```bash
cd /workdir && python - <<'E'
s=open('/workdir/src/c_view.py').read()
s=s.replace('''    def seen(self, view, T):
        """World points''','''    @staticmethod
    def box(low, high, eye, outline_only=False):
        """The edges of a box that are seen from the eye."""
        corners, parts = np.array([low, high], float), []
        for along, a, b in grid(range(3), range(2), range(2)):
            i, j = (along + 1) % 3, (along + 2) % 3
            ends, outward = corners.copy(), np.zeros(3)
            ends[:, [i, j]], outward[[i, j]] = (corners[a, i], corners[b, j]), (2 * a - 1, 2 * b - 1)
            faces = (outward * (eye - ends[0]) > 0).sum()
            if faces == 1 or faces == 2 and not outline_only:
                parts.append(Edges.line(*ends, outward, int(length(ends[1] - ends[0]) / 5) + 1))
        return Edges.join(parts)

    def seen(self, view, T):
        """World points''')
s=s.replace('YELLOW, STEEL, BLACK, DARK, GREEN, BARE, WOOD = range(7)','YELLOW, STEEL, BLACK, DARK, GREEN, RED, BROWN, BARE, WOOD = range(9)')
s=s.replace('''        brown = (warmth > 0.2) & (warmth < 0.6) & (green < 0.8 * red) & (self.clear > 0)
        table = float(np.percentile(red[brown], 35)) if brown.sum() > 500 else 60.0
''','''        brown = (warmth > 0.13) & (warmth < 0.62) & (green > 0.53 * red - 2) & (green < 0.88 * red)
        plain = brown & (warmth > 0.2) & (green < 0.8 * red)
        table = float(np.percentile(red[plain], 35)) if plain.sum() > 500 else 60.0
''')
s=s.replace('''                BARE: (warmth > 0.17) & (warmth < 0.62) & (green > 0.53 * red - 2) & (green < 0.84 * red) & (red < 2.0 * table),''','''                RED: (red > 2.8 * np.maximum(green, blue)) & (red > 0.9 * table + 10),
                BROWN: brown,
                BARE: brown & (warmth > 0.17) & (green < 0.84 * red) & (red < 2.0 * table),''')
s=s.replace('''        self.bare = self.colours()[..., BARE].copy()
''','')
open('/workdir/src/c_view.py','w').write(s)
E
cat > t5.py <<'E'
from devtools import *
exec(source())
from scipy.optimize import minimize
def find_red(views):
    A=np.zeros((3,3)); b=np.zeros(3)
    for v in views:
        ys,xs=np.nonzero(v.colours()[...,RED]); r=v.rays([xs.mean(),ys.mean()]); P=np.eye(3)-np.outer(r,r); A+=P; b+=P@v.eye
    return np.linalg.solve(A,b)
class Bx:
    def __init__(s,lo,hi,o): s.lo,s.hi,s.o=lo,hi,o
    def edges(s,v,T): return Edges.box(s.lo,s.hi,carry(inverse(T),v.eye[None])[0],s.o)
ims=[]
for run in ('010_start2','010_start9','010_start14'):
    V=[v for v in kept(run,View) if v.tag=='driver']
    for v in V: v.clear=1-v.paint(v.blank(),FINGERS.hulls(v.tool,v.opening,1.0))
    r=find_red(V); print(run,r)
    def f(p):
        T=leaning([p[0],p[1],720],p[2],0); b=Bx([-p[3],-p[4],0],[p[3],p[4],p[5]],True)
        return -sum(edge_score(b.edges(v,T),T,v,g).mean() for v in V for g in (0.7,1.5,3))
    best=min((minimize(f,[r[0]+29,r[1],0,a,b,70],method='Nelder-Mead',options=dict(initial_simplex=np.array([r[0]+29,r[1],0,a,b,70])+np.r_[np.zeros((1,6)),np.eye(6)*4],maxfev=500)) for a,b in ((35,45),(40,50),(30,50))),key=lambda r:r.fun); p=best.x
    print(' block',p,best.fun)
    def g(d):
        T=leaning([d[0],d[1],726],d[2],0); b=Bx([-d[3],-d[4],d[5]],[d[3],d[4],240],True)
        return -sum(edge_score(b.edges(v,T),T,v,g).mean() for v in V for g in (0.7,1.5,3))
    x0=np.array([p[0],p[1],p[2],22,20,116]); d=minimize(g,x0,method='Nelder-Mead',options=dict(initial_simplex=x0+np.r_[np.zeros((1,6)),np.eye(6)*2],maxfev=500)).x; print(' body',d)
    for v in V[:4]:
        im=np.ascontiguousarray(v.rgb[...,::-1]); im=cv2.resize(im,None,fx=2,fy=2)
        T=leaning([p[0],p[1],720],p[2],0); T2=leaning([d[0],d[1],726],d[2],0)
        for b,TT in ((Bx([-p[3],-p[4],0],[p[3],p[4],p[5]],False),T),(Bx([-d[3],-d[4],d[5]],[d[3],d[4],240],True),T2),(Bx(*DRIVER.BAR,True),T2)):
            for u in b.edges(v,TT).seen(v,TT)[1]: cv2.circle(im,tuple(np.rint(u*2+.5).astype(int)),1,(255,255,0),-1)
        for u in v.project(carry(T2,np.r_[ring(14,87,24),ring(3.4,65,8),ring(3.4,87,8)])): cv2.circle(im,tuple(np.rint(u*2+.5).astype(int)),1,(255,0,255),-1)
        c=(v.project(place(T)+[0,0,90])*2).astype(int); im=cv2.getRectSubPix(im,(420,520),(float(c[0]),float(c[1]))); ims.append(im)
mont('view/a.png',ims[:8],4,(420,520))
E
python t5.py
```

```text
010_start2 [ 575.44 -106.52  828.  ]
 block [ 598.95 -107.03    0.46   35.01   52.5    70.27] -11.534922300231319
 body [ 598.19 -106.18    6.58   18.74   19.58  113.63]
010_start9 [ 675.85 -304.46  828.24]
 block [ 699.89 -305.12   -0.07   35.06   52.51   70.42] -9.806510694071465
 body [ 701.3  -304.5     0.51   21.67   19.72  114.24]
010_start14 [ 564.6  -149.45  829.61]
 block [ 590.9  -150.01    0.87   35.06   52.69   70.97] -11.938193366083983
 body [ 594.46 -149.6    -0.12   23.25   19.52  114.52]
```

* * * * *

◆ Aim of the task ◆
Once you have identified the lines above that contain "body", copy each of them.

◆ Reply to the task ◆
    x0=np.array([p[0],p[1],p[2],22,20,116]); d=minimize(g,x0,method='Nelder-Mead',options=dict(initial_simplex=x0+np.r_[np.zeros((1,6)),np.eye(6)*2],maxfev=500)).x; print(' body',d)
 body [ 598.19 -106.18    6.58   18.74   19.58  113.63]
 body [ 701.3  -304.5     0.51   21.67   19.72  114.24]
 body [ 594.46 -149.6    -0.12   23.25   19.52  114.52]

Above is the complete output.